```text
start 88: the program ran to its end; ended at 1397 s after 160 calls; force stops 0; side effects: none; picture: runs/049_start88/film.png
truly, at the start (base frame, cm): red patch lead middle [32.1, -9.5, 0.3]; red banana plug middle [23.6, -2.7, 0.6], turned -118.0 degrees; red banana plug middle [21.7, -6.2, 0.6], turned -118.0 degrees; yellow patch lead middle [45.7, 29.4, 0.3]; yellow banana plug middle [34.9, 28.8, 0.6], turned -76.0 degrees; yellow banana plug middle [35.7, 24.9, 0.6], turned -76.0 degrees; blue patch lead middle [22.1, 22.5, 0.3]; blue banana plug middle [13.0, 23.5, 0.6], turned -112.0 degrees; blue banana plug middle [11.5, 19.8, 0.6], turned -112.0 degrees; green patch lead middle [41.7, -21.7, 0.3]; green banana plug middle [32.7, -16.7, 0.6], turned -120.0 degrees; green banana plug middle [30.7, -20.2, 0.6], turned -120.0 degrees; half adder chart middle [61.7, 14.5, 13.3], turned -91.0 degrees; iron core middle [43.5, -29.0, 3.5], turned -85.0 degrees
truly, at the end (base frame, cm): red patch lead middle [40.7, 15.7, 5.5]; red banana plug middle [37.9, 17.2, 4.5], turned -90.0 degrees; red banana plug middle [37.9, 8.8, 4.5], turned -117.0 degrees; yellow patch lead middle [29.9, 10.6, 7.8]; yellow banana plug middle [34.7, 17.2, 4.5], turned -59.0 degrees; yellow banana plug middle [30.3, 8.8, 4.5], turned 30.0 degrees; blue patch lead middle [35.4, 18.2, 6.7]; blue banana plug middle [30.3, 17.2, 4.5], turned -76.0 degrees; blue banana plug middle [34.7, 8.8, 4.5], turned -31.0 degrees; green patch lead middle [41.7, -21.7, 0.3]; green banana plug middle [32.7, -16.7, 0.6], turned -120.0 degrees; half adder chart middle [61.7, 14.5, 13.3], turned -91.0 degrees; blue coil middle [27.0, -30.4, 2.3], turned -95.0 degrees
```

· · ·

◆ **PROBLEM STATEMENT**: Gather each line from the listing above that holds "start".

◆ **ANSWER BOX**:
start 88: the program ran to its end; ended at 1397 s after 160 calls; force stops 0; side effects: none; picture: runs/049_start88/film.png
truly, at the start (base frame, cm): red patch lead middle [32.1, -9.5, 0.3]; red banana plug middle [23.6, -2.7, 0.6], turned -118.0 degrees; red banana plug middle [21.7, -6.2, 0.6], turned -118.0 degrees; yellow patch lead middle [45.7, 29.4, 0.3]; yellow banana plug middle [34.9, 28.8, 0.6], turned -76.0 degrees; yellow banana plug middle [35.7, 24.9, 0.6], turned -76.0 degrees; blue patch lead middle [22.1, 22.5, 0.3]; blue banana plug middle [13.0, 23.5, 0.6], turned -112.0 degrees; blue banana plug middle [11.5, 19.8, 0.6], turned -112.0 degrees; green patch lead middle [41.7, -21.7, 0.3]; green banana plug middle [32.7, -16.7, 0.6], turned -120.0 degrees; green banana plug middle [30.7, -20.2, 0.6], turned -120.0 degrees; half adder chart middle [61.7, 14.5, 13.3], turned -91.0 degrees; iron core middle [43.5, -29.0, 3.5], turned -85.0 degrees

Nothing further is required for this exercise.